3. Comparing strings by assigning integer values to them is probably not a good idea. If strcmp or string::compare is not good enough for you, write your own as a class member with similar return values.
4. It is going to be difficult to add words to your dictionary. To overcome this we can use a binary tree structure; the Wikipedia article is a good starting point. With a binary tree, searching is built into the data structure. This can be further refined as a self balancing binary tree. A different approach often used for dictionary lookup is a hash table.

 

[D H]

So I've been making a class called Dictionary in C++.

It's good to learn how to roll your own "computer science data structures" (linked lists, arrays, binary search trees, associative arrays, ...). However, once you progress to a certain point, it's even better to know that others have done this before and that there are standard treatments of many of these concepts. As someone who wants employment in the field, you should be at this point. The C++ standard library has exactly what you want.

It's called a "map". A std::map<KeyType,MappedType> provides a means for mapping keys to values. In your case, a word to the definition of that word. A std::map is a self-balancing binary search tree, specifically, a red-black tree. C++11 offers an alternative to std::map, std::unordered_map. The access interfaces are very similar to std::map. The underlying implementations and hence the timing behaviors are very different. An unordered_map is implemented in terms of a rather different kind of computer science data structure, a hash table.

All of these concepts (trees, binary trees, binary search trees, hash tables): You should know them as a modern day computer programmer. These are extremely important computer science data structures.

Here's your class using a std::map:

class Dictionary {
public:
   typedef std::map< std::string, std::string > DictType;

   // Add or replace a definition for a word.
   void add_def (const std::string & word, const std::string & def) {
      dict[word] = def;
   }

   // Find the definition. Entry must exist.
   const std::string& get_def (const std::string & word) const {
      DictType::const_iterator entry = dict.find (word);
      if (entry == dict.end()) {
         throw (std::logic_error("Word \"" + word + "\" not found"));
      }
      return entry->second;
   }

private:
   DictType dict;
};

A couple of notes on the above:

• Note that I'm passing and returning strings as references. Try not to pass or return strings, or big structures in general. There's a lot of hidden overhead in making copies of those passed/returned values for objects such as strings, vectors, etc. Try to use references or pointers instead.
  
• Note that the functions add_def and get_def are very simple wrappers. There is very little reason for this class to exist. Just use std::map<std::string,std::string> .

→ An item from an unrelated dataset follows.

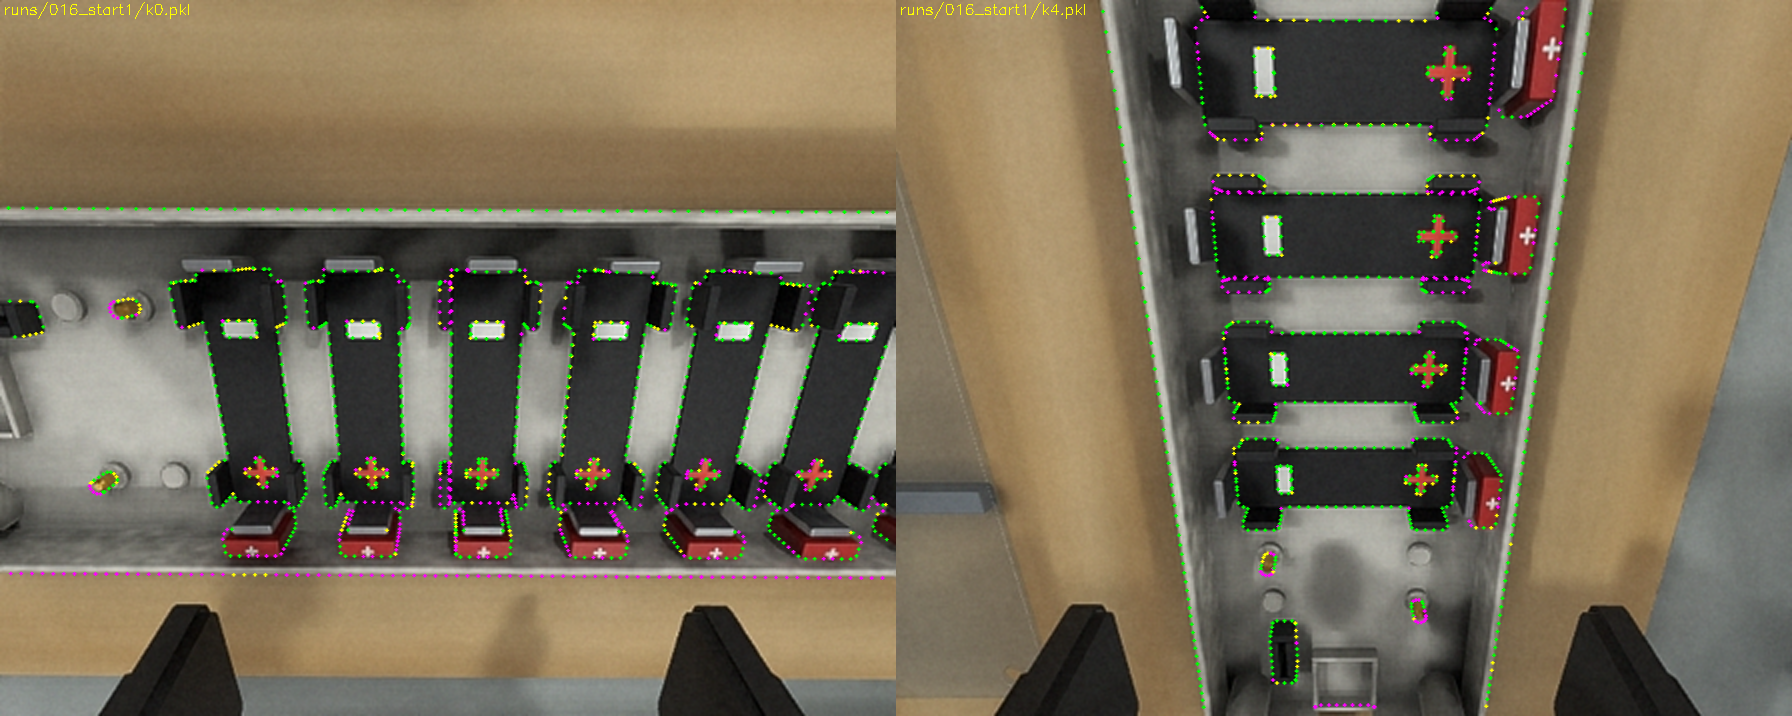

Now I'll look at three key parts of your code.

Item 1: std::string Dictionary::getDef(std::string w)
Try not to pass strings by value. Here it would be much better to pass by reference, and specifically, const reference.

Another problem: w is a terrible name for a variable. Calling it "word" would have been much better. The cost of that much more meaningful name is typing three letters.Item 2: if (word_val(c->word) > word_val(w))
There are lots of things wrong here.

• Why are you recomputing this word value? Your word_val function is most likely a very expensive function. Your keys aren't going to change, and you are going to use this a lot. It would make more sense to store the word value as part of your dictionary entry. Similarly, the word value of the input word isn't going to change. Compute it once. Sometimes these optimizations fall into the category of "premature optimization". Not in this case.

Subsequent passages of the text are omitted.